The Taoist principle that all things return to their source, suggesting that beginning incompletely creates a returning motion that draws you toward wholeness.

Laozi
Why It Matters

One of Laozi's central teachings is that all movements in the Tao return; the movement of the ten thousand things is ultimately circular, not linear. This insight transforms how you approach the journey beginning before ready. When you start incompletely, you set in motion a returning journey—from confusion toward clarity, from uncertainty toward understanding, from incompleteness toward wholeness. This returning is not failure to have been ready initially; it's the natural motion of the Tao. Linear thinking suggests you should move forward to completion, but circular thinking shows that the greatest movements return.
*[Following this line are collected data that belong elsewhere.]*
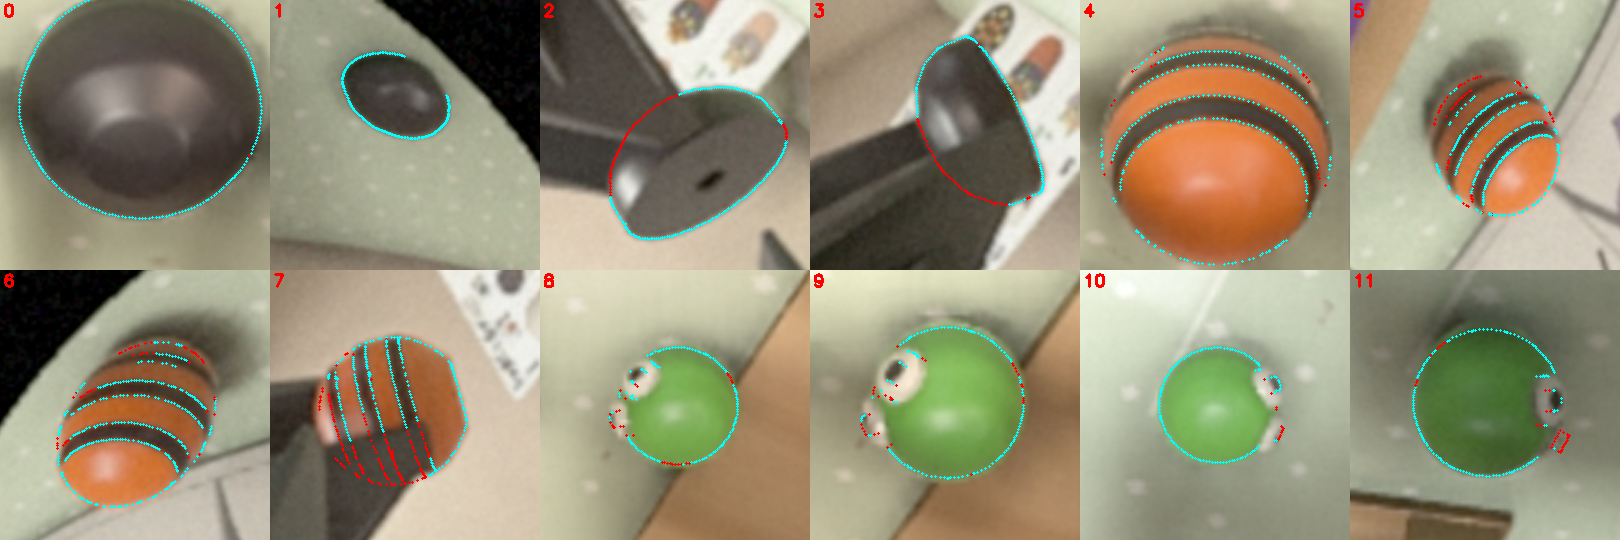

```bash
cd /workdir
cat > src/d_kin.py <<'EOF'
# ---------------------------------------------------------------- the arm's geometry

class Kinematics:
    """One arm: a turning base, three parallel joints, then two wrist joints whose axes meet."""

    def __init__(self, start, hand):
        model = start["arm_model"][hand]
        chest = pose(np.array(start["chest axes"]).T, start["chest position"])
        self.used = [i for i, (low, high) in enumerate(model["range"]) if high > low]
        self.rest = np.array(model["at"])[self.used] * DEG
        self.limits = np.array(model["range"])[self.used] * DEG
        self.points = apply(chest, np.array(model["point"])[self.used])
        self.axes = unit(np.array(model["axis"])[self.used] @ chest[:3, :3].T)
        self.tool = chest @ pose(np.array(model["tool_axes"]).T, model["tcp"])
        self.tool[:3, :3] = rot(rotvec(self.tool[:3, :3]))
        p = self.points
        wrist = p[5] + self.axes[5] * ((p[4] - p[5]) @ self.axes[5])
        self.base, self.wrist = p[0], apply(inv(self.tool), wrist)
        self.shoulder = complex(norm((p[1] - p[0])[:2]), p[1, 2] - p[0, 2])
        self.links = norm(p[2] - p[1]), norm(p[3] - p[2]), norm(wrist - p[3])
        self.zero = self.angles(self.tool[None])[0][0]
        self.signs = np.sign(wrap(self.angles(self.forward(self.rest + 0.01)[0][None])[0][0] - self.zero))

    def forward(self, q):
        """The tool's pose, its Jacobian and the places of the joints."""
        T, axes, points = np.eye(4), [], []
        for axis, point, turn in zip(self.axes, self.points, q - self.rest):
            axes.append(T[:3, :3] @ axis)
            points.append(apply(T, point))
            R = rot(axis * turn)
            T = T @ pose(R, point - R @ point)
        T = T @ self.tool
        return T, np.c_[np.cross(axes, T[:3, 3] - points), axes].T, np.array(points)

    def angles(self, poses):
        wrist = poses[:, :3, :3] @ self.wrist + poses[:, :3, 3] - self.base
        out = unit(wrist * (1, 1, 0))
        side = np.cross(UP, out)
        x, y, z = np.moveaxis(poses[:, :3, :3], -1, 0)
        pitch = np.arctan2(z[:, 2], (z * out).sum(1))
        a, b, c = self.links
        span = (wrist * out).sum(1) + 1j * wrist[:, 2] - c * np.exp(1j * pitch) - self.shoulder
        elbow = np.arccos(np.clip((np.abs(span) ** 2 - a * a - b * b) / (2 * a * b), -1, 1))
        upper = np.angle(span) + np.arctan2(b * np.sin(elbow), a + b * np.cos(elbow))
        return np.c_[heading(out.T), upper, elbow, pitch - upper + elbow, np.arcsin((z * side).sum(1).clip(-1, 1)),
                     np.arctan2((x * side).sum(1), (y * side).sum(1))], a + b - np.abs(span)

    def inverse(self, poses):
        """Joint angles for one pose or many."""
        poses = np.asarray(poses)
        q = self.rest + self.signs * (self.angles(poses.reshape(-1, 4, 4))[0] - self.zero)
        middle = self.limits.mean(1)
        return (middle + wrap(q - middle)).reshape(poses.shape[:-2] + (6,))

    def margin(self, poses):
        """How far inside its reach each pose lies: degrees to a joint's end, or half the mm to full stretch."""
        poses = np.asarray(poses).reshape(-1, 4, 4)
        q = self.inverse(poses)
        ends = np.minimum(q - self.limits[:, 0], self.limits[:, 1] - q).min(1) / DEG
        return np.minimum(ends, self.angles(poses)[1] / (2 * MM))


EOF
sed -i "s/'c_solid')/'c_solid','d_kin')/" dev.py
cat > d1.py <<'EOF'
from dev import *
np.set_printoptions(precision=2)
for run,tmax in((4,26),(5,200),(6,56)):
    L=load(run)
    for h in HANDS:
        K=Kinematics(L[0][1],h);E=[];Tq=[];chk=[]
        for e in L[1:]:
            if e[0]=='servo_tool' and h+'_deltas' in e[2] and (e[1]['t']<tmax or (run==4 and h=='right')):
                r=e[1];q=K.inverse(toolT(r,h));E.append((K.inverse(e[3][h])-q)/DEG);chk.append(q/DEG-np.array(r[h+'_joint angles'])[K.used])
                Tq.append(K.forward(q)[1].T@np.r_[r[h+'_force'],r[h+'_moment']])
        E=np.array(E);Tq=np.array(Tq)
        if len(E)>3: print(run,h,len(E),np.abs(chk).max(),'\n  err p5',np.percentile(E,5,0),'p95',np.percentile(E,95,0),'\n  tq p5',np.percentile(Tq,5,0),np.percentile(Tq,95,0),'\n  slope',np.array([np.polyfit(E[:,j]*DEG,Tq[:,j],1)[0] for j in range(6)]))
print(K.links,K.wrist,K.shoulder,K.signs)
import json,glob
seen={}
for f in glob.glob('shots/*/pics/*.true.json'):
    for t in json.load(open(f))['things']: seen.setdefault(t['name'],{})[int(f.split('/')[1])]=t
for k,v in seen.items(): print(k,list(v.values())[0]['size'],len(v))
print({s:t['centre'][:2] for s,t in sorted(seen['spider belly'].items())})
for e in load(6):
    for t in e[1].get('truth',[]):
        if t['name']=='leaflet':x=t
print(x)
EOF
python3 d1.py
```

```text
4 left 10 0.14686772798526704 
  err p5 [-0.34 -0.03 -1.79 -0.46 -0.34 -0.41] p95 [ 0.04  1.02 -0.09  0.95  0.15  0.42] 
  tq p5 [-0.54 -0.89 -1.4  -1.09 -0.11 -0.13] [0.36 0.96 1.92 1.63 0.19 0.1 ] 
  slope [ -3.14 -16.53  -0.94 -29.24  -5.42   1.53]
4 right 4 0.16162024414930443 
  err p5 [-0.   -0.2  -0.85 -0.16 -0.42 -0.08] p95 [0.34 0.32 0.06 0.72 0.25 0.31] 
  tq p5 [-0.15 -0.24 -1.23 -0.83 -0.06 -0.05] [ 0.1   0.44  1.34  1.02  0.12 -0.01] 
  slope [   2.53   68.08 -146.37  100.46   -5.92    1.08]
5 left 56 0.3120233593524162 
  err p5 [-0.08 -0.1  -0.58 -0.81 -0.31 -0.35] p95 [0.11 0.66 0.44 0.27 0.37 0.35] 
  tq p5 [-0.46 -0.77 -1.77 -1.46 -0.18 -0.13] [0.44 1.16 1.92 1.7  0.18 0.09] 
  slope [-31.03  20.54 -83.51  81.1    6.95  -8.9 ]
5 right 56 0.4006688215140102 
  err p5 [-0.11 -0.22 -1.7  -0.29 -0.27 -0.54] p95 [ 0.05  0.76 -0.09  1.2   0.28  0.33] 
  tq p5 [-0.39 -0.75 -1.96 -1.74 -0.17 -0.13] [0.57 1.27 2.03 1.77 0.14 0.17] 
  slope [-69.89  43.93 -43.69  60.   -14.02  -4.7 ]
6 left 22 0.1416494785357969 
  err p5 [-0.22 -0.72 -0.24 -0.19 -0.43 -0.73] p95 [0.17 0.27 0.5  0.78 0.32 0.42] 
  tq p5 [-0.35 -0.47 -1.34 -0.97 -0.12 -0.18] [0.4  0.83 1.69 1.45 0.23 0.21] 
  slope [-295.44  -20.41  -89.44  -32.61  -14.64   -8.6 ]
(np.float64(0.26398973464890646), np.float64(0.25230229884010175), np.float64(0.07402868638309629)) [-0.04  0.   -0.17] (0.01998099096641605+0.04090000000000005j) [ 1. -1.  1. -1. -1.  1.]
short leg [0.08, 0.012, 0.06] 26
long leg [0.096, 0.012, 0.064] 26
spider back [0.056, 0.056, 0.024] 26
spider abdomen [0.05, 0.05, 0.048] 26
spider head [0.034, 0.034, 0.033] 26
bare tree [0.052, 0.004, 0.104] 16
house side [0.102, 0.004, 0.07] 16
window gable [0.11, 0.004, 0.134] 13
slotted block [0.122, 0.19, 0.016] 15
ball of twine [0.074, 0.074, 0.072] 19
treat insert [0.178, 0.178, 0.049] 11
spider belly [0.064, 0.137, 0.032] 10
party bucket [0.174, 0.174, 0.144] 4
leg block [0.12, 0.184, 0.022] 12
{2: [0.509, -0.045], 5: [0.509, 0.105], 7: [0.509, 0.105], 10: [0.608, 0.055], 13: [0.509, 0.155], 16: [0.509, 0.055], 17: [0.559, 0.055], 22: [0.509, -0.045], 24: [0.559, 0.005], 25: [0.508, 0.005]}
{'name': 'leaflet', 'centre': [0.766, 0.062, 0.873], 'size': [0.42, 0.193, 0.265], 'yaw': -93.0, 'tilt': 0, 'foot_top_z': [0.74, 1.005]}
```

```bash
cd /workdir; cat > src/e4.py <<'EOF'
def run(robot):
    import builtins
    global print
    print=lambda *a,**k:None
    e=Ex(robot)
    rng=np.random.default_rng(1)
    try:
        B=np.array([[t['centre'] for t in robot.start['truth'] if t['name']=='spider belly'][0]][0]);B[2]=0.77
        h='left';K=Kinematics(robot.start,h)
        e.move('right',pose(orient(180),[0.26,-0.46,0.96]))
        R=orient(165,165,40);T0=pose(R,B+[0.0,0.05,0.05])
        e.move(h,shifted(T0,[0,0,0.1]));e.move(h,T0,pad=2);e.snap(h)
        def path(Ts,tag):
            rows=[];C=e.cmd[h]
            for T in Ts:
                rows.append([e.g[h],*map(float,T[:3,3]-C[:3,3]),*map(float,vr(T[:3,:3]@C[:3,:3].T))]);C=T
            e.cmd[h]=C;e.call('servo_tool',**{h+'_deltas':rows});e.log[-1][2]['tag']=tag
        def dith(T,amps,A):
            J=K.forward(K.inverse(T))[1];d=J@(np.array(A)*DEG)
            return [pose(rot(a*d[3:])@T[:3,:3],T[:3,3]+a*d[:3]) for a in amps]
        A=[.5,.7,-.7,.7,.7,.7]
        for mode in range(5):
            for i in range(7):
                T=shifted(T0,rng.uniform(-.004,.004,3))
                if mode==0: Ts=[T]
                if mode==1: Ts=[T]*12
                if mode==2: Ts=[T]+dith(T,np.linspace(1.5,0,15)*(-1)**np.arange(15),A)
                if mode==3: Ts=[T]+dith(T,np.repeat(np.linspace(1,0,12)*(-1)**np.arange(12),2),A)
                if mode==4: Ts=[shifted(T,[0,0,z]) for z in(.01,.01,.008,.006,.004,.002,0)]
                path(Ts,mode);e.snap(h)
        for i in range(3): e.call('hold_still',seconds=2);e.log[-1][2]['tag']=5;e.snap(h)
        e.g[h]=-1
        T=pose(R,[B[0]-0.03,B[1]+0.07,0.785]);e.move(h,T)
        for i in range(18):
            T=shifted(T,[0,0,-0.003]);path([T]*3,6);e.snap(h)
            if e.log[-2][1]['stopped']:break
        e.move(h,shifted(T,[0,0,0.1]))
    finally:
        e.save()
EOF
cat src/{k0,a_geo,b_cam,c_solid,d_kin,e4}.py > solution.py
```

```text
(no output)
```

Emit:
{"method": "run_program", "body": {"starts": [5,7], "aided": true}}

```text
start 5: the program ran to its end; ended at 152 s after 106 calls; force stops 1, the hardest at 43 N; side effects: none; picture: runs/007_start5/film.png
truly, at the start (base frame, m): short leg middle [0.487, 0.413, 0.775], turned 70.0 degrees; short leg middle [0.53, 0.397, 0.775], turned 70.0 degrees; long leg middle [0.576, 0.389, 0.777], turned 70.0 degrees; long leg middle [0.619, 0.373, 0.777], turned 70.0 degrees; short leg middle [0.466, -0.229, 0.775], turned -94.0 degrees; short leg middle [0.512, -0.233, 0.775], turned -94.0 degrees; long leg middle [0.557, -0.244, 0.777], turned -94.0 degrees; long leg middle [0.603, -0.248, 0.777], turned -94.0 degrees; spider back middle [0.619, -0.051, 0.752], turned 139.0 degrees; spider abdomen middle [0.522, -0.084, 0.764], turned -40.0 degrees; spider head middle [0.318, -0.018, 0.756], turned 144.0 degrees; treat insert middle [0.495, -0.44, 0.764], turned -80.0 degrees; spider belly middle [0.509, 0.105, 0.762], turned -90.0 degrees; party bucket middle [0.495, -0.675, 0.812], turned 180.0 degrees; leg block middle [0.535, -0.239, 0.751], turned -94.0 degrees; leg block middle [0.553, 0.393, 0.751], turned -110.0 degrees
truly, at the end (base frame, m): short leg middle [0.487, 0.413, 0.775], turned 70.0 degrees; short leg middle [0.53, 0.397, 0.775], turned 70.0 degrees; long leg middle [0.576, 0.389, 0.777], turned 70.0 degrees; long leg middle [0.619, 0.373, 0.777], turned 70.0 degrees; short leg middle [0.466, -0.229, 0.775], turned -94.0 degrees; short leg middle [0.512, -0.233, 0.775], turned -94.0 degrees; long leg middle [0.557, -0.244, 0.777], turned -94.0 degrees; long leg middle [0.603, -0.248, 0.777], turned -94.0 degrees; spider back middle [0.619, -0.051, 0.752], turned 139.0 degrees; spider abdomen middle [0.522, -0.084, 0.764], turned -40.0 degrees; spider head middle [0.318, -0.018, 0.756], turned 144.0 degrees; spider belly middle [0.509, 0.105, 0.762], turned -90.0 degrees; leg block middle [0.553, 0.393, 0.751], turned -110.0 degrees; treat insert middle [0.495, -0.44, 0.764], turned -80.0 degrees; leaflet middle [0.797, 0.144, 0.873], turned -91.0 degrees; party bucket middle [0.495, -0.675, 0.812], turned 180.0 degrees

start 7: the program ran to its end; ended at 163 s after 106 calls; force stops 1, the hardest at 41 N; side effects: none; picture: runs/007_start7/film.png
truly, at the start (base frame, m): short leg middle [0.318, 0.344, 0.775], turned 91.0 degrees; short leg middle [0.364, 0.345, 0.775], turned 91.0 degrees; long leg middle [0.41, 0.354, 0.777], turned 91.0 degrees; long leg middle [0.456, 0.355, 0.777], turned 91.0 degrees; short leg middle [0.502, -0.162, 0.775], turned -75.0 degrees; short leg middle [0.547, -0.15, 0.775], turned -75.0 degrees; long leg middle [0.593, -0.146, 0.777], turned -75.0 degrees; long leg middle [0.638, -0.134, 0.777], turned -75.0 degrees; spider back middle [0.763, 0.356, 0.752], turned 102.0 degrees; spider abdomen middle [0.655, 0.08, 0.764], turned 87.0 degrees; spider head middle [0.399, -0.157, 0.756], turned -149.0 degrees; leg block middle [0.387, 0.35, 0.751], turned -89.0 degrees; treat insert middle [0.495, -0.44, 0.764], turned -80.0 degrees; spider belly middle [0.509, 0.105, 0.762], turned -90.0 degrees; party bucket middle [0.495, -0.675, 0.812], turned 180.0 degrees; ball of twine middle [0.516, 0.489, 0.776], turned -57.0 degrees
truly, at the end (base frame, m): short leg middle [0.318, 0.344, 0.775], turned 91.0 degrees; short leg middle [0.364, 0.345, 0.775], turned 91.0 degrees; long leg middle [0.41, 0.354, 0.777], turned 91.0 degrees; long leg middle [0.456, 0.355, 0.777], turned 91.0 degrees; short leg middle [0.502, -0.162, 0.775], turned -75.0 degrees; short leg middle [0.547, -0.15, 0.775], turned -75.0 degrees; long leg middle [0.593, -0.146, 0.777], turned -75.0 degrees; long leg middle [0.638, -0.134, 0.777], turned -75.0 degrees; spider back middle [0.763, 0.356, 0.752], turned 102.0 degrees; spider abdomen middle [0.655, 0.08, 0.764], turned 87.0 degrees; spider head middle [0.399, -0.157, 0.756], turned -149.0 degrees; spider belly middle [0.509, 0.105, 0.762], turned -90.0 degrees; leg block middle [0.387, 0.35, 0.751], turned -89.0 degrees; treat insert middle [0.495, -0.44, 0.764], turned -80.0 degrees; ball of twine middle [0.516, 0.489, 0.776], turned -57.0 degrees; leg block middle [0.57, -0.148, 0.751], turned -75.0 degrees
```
By starting before ready, you initiate this return motion. Your incompleteness creates vector toward completion. Your questions create vector toward answers. Your initiated action creates vector toward understanding. The Taoist sage doesn't resist this returning motion by over-preparing before starting; instead, they initiate the cycle and trust in the return. This ancient principle offers profound comfort: you don't need to have completed the journey before beginning it. The beginning itself generates the returning motion that brings you home. Each incomplete start becomes a cycle that returns you more complete, more integrated. Your incompleteness is not a problem to solve before starting but the very thing that creates returning motion toward fulfillment.